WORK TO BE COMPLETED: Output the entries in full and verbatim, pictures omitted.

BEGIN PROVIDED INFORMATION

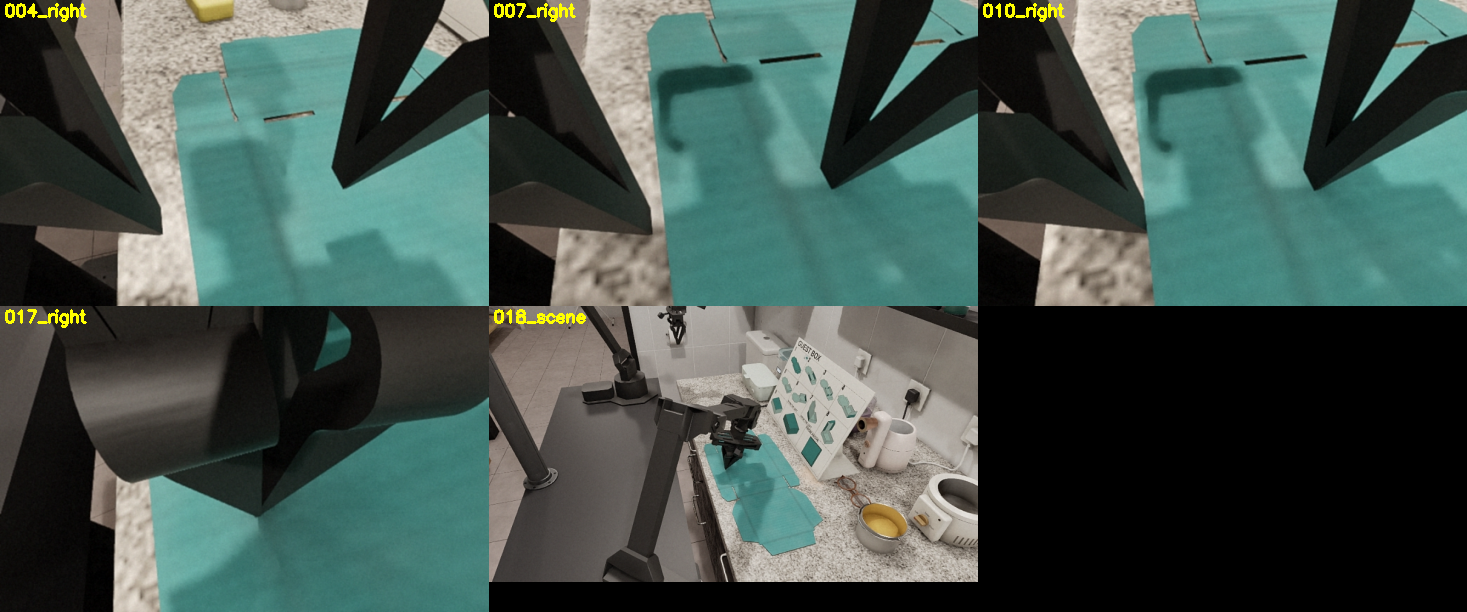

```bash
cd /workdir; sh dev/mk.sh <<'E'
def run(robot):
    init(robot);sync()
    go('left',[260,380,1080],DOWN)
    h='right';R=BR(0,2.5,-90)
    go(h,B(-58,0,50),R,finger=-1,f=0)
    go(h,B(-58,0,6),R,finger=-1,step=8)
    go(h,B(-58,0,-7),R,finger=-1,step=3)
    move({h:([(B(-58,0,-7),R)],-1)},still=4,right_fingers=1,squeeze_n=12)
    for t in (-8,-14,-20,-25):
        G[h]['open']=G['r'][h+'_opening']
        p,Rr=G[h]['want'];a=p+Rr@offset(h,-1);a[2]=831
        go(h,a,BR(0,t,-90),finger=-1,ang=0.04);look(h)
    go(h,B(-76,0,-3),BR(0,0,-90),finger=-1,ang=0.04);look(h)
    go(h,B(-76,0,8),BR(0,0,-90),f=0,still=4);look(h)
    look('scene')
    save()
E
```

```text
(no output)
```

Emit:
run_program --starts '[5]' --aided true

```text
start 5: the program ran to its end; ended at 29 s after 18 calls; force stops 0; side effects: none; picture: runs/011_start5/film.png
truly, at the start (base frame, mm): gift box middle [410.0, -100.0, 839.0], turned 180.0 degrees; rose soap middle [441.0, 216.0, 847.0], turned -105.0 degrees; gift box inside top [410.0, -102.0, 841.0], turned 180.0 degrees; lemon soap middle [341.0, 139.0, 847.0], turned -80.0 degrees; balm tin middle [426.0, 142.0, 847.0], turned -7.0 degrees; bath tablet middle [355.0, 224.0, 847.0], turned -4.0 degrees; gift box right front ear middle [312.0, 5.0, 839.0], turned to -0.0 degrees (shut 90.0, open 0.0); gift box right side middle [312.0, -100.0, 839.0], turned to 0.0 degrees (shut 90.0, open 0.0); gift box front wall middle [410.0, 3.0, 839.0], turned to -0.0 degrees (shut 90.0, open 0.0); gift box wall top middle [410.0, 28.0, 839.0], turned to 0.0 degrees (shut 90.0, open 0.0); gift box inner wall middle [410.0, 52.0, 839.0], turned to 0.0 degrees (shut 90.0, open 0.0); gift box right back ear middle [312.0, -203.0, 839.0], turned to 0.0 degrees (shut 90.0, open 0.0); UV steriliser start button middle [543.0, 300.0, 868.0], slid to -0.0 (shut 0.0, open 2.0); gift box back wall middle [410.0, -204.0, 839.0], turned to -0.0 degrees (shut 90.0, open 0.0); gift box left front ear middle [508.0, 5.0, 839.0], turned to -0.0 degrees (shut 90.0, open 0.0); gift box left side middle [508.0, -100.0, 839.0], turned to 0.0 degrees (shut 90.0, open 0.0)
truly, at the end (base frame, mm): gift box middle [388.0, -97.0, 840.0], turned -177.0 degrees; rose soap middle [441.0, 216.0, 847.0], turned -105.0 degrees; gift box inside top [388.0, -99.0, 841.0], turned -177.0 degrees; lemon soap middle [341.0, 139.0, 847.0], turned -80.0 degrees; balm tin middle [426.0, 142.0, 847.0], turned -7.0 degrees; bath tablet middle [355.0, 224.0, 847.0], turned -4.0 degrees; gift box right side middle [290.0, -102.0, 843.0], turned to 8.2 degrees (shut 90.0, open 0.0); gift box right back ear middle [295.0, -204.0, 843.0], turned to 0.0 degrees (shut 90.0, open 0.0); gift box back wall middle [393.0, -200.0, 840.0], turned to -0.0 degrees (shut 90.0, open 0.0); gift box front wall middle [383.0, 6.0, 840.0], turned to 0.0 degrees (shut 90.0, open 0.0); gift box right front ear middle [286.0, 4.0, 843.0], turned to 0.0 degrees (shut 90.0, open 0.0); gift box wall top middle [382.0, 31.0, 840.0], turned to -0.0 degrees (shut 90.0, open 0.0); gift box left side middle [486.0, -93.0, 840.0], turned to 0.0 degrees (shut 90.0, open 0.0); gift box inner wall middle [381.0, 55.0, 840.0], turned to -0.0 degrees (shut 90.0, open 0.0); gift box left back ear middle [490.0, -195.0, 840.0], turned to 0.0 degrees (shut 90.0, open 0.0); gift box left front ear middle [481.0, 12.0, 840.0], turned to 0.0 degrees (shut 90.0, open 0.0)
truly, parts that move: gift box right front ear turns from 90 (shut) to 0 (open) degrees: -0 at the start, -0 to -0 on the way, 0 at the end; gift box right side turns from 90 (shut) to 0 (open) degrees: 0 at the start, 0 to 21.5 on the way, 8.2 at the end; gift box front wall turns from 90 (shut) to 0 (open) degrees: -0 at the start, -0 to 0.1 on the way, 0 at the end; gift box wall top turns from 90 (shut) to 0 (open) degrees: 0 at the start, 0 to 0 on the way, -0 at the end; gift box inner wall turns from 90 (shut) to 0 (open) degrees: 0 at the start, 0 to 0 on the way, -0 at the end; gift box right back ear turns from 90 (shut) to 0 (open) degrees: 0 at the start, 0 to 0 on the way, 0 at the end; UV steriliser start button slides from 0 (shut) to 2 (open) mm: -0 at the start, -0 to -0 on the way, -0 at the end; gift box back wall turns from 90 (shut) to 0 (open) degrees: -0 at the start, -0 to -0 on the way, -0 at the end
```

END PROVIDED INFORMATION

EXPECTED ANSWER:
```bash
cd /workdir; sh dev/mk.sh <<'E'
def run(robot):
    init(robot);sync()
    go('left',[260,380,1080],DOWN)
    h='right';R=BR(0,2.5,-90)
    go(h,B(-58,0,50),R,finger=-1,f=0)
    go(h,B(-58,0,6),R,finger=-1,step=8)
    go(h,B(-58,0,-7),R,finger=-1,step=3)
    move({h:([(B(-58,0,-7),R)],-1)},still=4,right_fingers=1,squeeze_n=12)
    for t in (-8,-14,-20,-25):
        G[h]['open']=G['r'][h+'_opening']
        p,Rr=G[h]['want'];a=p+Rr@offset(h,-1);a[2]=831
        go(h,a,BR(0,t,-90),finger=-1,ang=0.04);look(h)
    go(h,B(-76,0,-3),BR(0,0,-90),finger=-1,ang=0.04);look(h)
    go(h,B(-76,0,8),BR(0,0,-90),f=0,still=4);look(h)
    look('scene')
    save()
E
```

```text
(no output)
```

Emit:
run_program --starts '[5]' --aided true

```text
start 5: the program ran to its end; ended at 29 s after 18 calls; force stops 0; side effects: none; picture: runs/011_start5/film.png
truly, at the start (base frame, mm): gift box middle [410.0, -100.0, 839.0], turned 180.0 degrees; rose soap middle [441.0, 216.0, 847.0], turned -105.0 degrees; gift box inside top [410.0, -102.0, 841.0], turned 180.0 degrees; lemon soap middle [341.0, 139.0, 847.0], turned -80.0 degrees; balm tin middle [426.0, 142.0, 847.0], turned -7.0 degrees; bath tablet middle [355.0, 224.0, 847.0], turned -4.0 degrees; gift box right front ear middle [312.0, 5.0, 839.0], turned to -0.0 degrees (shut 90.0, open 0.0); gift box right side middle [312.0, -100.0, 839.0], turned to 0.0 degrees (shut 90.0, open 0.0); gift box front wall middle [410.0, 3.0, 839.0], turned to -0.0 degrees (shut 90.0, open 0.0); gift box wall top middle [410.0, 28.0, 839.0], turned to 0.0 degrees (shut 90.0, open 0.0); gift box inner wall middle [410.0, 52.0, 839.0], turned to 0.0 degrees (shut 90.0, open 0.0); gift box right back ear middle [312.0, -203.0, 839.0], turned to 0.0 degrees (shut 90.0, open 0.0); UV steriliser start button middle [543.0, 300.0, 868.0], slid to -0.0 (shut 0.0, open 2.0); gift box back wall middle [410.0, -204.0, 839.0], turned to -0.0 degrees (shut 90.0, open 0.0); gift box left front ear middle [508.0, 5.0, 839.0], turned to -0.0 degrees (shut 90.0, open 0.0); gift box left side middle [508.0, -100.0, 839.0], turned to 0.0 degrees (shut 90.0, open 0.0)
truly, at the end (base frame, mm): gift box middle [388.0, -97.0, 840.0], turned -177.0 degrees; rose soap middle [441.0, 216.0, 847.0], turned -105.0 degrees; gift box inside top [388.0, -99.0, 841.0], turned -177.0 degrees; lemon soap middle [341.0, 139.0, 847.0], turned -80.0 degrees; balm tin middle [426.0, 142.0, 847.0], turned -7.0 degrees; bath tablet middle [355.0, 224.0, 847.0], turned -4.0 degrees; gift box right side middle [290.0, -102.0, 843.0], turned to 8.2 degrees (shut 90.0, open 0.0); gift box right back ear middle [295.0, -204.0, 843.0], turned to 0.0 degrees (shut 90.0, open 0.0); gift box back wall middle [393.0, -200.0, 840.0], turned to -0.0 degrees (shut 90.0, open 0.0); gift box front wall middle [383.0, 6.0, 840.0], turned to 0.0 degrees (shut 90.0, open 0.0); gift box right front ear middle [286.0, 4.0, 843.0], turned to 0.0 degrees (shut 90.0, open 0.0); gift box wall top middle [382.0, 31.0, 840.0], turned to -0.0 degrees (shut 90.0, open 0.0); gift box left side middle [486.0, -93.0, 840.0], turned to 0.0 degrees (shut 90.0, open 0.0); gift box inner wall middle [381.0, 55.0, 840.0], turned to -0.0 degrees (shut 90.0, open 0.0); gift box left back ear middle [490.0, -195.0, 840.0], turned to 0.0 degrees (shut 90.0, open 0.0); gift box left front ear middle [481.0, 12.0, 840.0], turned to 0.0 degrees (shut 90.0, open 0.0)
truly, parts that move: gift box right front ear turns from 90 (shut) to 0 (open) degrees: -0 at the start, -0 to -0 on the way, 0 at the end; gift box right side turns from 90 (shut) to 0 (open) degrees: 0 at the start, 0 to 21.5 on the way, 8.2 at the end; gift box front wall turns from 90 (shut) to 0 (open) degrees: -0 at the start, -0 to 0.1 on the way, 0 at the end; gift box wall top turns from 90 (shut) to 0 (open) degrees: 0 at the start, 0 to 0 on the way, -0 at the end; gift box inner wall turns from 90 (shut) to 0 (open) degrees: 0 at the start, 0 to 0 on the way, -0 at the end; gift box right back ear turns from 90 (shut) to 0 (open) degrees: 0 at the start, 0 to 0 on the way, 0 at the end; UV steriliser start button slides from 0 (shut) to 2 (open) mm: -0 at the start, -0 to -0 on the way, -0 at the end; gift box back wall turns from 90 (shut) to 0 (open) degrees: -0 at the start, -0 to -0 on the way, -0 at the end
```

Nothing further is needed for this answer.